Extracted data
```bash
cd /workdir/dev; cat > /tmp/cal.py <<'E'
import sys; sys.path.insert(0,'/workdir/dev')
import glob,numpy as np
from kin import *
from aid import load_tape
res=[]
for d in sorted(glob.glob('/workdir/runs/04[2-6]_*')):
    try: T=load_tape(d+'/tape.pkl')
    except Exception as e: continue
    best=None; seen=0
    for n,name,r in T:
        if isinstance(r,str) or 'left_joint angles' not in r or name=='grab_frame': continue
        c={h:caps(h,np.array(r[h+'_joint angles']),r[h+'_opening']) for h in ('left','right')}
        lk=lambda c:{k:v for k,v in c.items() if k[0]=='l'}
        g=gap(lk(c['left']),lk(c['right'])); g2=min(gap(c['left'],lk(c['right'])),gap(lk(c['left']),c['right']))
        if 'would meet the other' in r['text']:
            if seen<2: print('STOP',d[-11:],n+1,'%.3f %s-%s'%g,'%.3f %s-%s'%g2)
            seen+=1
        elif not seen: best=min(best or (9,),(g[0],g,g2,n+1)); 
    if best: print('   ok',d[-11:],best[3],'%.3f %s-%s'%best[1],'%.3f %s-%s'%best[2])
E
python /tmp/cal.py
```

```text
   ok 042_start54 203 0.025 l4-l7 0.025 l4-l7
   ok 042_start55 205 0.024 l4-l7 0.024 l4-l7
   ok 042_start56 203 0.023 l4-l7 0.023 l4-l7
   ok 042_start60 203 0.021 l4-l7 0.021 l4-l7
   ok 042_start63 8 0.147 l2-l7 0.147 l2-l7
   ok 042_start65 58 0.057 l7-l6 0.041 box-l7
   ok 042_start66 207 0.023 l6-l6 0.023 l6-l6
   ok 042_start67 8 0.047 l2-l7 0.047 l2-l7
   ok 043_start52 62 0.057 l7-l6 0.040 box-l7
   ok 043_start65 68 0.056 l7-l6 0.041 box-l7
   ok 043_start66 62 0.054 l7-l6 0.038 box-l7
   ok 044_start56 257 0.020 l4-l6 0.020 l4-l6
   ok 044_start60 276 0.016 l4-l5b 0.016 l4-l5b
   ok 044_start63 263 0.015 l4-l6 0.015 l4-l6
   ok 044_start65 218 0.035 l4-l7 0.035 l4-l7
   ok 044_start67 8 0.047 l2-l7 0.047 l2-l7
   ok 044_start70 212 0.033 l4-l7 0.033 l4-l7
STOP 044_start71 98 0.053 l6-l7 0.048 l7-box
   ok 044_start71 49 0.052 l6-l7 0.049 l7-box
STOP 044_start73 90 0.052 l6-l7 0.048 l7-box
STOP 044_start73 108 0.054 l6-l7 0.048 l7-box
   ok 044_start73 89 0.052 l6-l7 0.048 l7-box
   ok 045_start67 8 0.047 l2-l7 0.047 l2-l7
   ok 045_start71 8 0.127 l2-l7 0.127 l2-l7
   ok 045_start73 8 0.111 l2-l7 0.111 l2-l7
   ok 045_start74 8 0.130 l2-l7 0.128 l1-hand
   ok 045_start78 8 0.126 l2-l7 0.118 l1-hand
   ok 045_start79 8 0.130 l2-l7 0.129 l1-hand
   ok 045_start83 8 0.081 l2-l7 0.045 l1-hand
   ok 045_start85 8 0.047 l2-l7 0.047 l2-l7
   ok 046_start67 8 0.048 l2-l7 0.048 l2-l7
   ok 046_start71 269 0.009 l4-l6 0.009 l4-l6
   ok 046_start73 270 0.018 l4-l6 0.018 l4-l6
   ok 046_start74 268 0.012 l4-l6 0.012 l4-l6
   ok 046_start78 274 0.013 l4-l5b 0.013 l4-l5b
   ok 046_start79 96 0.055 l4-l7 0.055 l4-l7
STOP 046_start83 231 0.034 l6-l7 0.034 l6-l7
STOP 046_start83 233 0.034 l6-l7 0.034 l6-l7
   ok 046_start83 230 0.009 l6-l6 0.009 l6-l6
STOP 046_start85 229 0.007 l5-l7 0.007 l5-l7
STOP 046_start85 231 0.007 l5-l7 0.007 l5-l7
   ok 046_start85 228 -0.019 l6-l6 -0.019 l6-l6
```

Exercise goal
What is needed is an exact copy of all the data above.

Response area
```bash
cd /workdir/dev; cat > /tmp/cal.py <<'E'
import sys; sys.path.insert(0,'/workdir/dev')
import glob,numpy as np
from kin import *
from aid import load_tape
res=[]
for d in sorted(glob.glob('/workdir/runs/04[2-6]_*')):
    try: T=load_tape(d+'/tape.pkl')
    except Exception as e: continue
    best=None; seen=0
    for n,name,r in T:
        if isinstance(r,str) or 'left_joint angles' not in r or name=='grab_frame': continue
        c={h:caps(h,np.array(r[h+'_joint angles']),r[h+'_opening']) for h in ('left','right')}
        lk=lambda c:{k:v for k,v in c.items() if k[0]=='l'}
        g=gap(lk(c['left']),lk(c['right'])); g2=min(gap(c['left'],lk(c['right'])),gap(lk(c['left']),c['right']))
        if 'would meet the other' in r['text']:
            if seen<2: print('STOP',d[-11:],n+1,'%.3f %s-%s'%g,'%.3f %s-%s'%g2)
            seen+=1
        elif not seen: best=min(best or (9,),(g[0],g,g2,n+1)); 
    if best: print('   ok',d[-11:],best[3],'%.3f %s-%s'%best[1],'%.3f %s-%s'%best[2])
E
python /tmp/cal.py
```

```text
   ok 042_start54 203 0.025 l4-l7 0.025 l4-l7
   ok 042_start55 205 0.024 l4-l7 0.024 l4-l7
   ok 042_start56 203 0.023 l4-l7 0.023 l4-l7
   ok 042_start60 203 0.021 l4-l7 0.021 l4-l7
   ok 042_start63 8 0.147 l2-l7 0.147 l2-l7
   ok 042_start65 58 0.057 l7-l6 0.041 box-l7
   ok 042_start66 207 0.023 l6-l6 0.023 l6-l6
   ok 042_start67 8 0.047 l2-l7 0.047 l2-l7
   ok 043_start52 62 0.057 l7-l6 0.040 box-l7
   ok 043_start65 68 0.056 l7-l6 0.041 box-l7
   ok 043_start66 62 0.054 l7-l6 0.038 box-l7
   ok 044_start56 257 0.020 l4-l6 0.020 l4-l6
   ok 044_start60 276 0.016 l4-l5b 0.016 l4-l5b
   ok 044_start63 263 0.015 l4-l6 0.015 l4-l6
   ok 044_start65 218 0.035 l4-l7 0.035 l4-l7
   ok 044_start67 8 0.047 l2-l7 0.047 l2-l7
   ok 044_start70 212 0.033 l4-l7 0.033 l4-l7
STOP 044_start71 98 0.053 l6-l7 0.048 l7-box
   ok 044_start71 49 0.052 l6-l7 0.049 l7-box
STOP 044_start73 90 0.052 l6-l7 0.048 l7-box
STOP 044_start73 108 0.054 l6-l7 0.048 l7-box
   ok 044_start73 89 0.052 l6-l7 0.048 l7-box
   ok 045_start67 8 0.047 l2-l7 0.047 l2-l7
   ok 045_start71 8 0.127 l2-l7 0.127 l2-l7
   ok 045_start73 8 0.111 l2-l7 0.111 l2-l7
   ok 045_start74 8 0.130 l2-l7 0.128 l1-hand
   ok 045_start78 8 0.126 l2-l7 0.118 l1-hand
   ok 045_start79 8 0.130 l2-l7 0.129 l1-hand
   ok 045_start83 8 0.081 l2-l7 0.045 l1-hand
   ok 045_start85 8 0.047 l2-l7 0.047 l2-l7
   ok 046_start67 8 0.048 l2-l7 0.048 l2-l7
   ok 046_start71 269 0.009 l4-l6 0.009 l4-l6
   ok 046_start73 270 0.018 l4-l6 0.018 l4-l6
   ok 046_start74 268 0.012 l4-l6 0.012 l4-l6
   ok 046_start78 274 0.013 l4-l5b 0.013 l4-l5b
   ok 046_start79 96 0.055 l4-l7 0.055 l4-l7
STOP 046_start83 231 0.034 l6-l7 0.034 l6-l7
STOP 046_start83 233 0.034 l6-l7 0.034 l6-l7
   ok 046_start83 230 0.009 l6-l6 0.009 l6-l6
STOP 046_start85 229 0.007 l5-l7 0.007 l5-l7
STOP 046_start85 231 0.007 l5-l7 0.007 l5-l7
   ok 046_start85 228 -0.019 l6-l6 -0.019 l6-l6
```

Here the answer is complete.